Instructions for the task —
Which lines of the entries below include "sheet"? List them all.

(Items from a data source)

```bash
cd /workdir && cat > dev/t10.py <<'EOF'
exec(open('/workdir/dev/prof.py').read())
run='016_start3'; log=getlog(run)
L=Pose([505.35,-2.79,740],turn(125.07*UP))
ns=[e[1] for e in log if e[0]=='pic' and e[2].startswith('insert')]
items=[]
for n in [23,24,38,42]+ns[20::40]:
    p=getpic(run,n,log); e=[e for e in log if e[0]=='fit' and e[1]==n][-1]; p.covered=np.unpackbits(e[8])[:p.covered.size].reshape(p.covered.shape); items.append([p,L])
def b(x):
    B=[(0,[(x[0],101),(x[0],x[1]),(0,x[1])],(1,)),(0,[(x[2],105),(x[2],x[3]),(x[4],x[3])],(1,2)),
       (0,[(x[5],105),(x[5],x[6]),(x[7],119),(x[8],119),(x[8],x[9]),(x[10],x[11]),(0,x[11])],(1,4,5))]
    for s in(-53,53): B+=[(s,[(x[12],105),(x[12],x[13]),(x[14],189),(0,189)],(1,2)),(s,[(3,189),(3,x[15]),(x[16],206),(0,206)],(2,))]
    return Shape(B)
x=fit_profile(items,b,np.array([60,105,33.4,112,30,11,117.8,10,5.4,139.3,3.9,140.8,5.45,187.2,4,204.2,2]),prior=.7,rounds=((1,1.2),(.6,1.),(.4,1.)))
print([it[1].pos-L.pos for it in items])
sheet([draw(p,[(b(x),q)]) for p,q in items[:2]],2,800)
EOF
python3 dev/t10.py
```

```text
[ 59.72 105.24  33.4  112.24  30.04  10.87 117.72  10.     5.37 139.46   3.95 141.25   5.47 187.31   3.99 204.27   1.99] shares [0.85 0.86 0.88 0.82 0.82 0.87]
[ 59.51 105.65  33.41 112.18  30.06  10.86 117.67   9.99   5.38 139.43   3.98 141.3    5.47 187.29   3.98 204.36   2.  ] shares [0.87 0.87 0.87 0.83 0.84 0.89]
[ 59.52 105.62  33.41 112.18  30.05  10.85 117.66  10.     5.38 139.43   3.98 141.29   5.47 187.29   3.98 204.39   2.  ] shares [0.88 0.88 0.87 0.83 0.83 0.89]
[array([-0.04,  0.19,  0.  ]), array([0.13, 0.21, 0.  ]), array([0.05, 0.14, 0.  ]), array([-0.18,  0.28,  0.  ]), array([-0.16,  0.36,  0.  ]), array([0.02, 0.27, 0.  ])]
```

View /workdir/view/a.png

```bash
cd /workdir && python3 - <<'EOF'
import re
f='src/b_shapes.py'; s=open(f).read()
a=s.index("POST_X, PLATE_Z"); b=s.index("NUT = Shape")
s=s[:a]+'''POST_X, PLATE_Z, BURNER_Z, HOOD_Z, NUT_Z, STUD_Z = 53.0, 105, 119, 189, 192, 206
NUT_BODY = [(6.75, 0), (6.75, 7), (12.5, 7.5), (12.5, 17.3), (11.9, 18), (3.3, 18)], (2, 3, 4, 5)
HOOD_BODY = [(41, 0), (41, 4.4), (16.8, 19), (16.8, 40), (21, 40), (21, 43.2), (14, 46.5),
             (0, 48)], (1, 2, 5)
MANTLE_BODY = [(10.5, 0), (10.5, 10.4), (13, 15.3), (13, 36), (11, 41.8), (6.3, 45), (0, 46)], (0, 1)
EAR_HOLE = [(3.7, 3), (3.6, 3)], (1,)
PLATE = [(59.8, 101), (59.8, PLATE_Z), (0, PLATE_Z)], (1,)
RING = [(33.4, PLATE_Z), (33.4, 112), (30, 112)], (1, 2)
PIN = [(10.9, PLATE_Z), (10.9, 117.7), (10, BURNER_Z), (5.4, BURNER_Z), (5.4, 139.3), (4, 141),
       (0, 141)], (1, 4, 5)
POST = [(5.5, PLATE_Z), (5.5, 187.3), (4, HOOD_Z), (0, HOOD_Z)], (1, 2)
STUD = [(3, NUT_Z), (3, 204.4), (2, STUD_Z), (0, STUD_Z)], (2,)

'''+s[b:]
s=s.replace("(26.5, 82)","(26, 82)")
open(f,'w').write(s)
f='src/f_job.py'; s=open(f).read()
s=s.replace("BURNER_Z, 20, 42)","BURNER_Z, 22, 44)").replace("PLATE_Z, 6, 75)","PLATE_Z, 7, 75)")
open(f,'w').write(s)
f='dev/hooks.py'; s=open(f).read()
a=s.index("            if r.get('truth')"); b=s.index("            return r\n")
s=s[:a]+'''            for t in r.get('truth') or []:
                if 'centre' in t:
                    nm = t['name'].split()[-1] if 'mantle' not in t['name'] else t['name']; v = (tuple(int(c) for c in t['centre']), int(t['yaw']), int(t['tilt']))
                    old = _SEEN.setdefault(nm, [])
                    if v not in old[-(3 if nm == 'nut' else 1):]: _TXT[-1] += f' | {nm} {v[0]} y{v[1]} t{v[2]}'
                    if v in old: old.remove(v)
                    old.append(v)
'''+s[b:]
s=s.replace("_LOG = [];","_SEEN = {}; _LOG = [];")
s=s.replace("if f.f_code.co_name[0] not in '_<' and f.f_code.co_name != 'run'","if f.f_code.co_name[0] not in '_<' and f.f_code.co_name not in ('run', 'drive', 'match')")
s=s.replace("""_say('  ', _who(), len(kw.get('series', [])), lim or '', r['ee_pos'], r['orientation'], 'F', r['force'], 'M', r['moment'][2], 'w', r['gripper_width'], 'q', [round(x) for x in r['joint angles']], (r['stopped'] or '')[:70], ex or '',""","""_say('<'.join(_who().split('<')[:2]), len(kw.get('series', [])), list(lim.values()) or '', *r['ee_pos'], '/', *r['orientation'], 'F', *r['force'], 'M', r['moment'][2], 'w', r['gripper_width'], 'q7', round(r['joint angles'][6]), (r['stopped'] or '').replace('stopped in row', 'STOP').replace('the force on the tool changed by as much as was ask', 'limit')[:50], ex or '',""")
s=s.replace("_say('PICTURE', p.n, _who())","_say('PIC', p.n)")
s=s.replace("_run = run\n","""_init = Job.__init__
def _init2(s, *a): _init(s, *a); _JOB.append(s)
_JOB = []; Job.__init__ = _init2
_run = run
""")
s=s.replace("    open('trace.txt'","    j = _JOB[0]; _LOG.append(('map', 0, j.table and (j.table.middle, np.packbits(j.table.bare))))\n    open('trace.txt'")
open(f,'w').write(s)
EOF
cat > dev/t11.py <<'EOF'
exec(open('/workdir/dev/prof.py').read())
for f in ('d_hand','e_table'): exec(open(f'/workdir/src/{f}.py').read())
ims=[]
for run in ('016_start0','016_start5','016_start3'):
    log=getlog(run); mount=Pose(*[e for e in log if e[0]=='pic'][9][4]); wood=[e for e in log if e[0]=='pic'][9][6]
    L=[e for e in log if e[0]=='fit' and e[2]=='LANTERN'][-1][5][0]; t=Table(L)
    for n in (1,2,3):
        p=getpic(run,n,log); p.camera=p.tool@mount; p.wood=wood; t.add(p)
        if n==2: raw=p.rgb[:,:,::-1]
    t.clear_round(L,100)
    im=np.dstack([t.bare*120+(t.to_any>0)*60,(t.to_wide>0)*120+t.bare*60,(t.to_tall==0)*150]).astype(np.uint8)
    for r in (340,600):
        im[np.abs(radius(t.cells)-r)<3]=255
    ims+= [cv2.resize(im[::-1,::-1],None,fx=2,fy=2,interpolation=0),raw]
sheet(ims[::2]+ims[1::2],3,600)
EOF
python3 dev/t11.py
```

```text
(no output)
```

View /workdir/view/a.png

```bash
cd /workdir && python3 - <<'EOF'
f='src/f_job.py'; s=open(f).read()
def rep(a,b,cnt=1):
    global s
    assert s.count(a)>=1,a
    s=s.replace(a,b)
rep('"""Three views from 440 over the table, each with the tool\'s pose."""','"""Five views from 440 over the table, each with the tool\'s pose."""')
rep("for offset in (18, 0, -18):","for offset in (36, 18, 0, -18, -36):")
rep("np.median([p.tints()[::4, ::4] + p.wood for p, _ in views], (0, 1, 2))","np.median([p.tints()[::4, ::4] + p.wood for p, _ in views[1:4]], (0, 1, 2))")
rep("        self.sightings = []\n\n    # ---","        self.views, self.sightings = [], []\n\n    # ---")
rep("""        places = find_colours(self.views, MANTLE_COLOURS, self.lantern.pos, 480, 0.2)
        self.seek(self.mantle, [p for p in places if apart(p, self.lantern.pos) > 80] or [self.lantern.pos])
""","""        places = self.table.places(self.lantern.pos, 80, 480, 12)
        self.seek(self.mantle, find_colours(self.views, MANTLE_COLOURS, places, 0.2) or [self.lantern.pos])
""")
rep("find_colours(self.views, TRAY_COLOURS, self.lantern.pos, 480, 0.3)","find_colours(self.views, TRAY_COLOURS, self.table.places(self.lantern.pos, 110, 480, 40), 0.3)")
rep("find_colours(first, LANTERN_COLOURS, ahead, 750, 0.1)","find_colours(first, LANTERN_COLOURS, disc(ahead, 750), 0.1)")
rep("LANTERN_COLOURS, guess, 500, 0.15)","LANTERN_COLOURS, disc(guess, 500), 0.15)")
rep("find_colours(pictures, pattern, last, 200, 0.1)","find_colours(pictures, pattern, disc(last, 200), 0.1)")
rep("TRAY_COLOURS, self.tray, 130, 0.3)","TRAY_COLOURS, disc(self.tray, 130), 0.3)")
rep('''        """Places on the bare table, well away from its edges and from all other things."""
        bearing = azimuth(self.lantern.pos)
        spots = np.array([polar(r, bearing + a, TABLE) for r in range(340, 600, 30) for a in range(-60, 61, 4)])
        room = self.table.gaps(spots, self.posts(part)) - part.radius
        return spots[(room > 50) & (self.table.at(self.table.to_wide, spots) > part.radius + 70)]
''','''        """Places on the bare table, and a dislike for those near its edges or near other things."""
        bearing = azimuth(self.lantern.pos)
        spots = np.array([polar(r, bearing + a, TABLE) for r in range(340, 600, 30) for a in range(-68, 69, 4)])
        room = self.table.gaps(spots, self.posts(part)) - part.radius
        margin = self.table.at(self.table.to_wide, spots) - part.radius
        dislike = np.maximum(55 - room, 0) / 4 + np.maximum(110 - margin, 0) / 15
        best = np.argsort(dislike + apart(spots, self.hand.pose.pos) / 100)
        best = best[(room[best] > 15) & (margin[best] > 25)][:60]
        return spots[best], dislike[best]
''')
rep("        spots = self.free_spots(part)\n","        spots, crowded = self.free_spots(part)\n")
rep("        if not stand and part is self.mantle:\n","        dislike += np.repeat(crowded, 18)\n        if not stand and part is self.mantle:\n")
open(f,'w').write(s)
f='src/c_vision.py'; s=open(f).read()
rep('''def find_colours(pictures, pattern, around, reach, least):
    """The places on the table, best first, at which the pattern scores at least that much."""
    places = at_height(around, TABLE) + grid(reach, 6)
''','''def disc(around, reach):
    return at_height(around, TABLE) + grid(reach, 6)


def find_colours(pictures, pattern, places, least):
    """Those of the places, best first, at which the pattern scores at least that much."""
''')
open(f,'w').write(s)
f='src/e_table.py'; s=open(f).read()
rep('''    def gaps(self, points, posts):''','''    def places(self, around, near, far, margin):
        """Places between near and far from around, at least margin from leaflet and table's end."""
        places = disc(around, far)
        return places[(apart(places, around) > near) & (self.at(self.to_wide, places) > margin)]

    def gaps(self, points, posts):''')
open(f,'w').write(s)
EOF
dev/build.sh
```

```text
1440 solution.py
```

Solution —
sheet([draw(p,[(b(x),q)]) for p,q in items[:2]],2,800)
sheet(ims[::2]+ims[1::2],3,600)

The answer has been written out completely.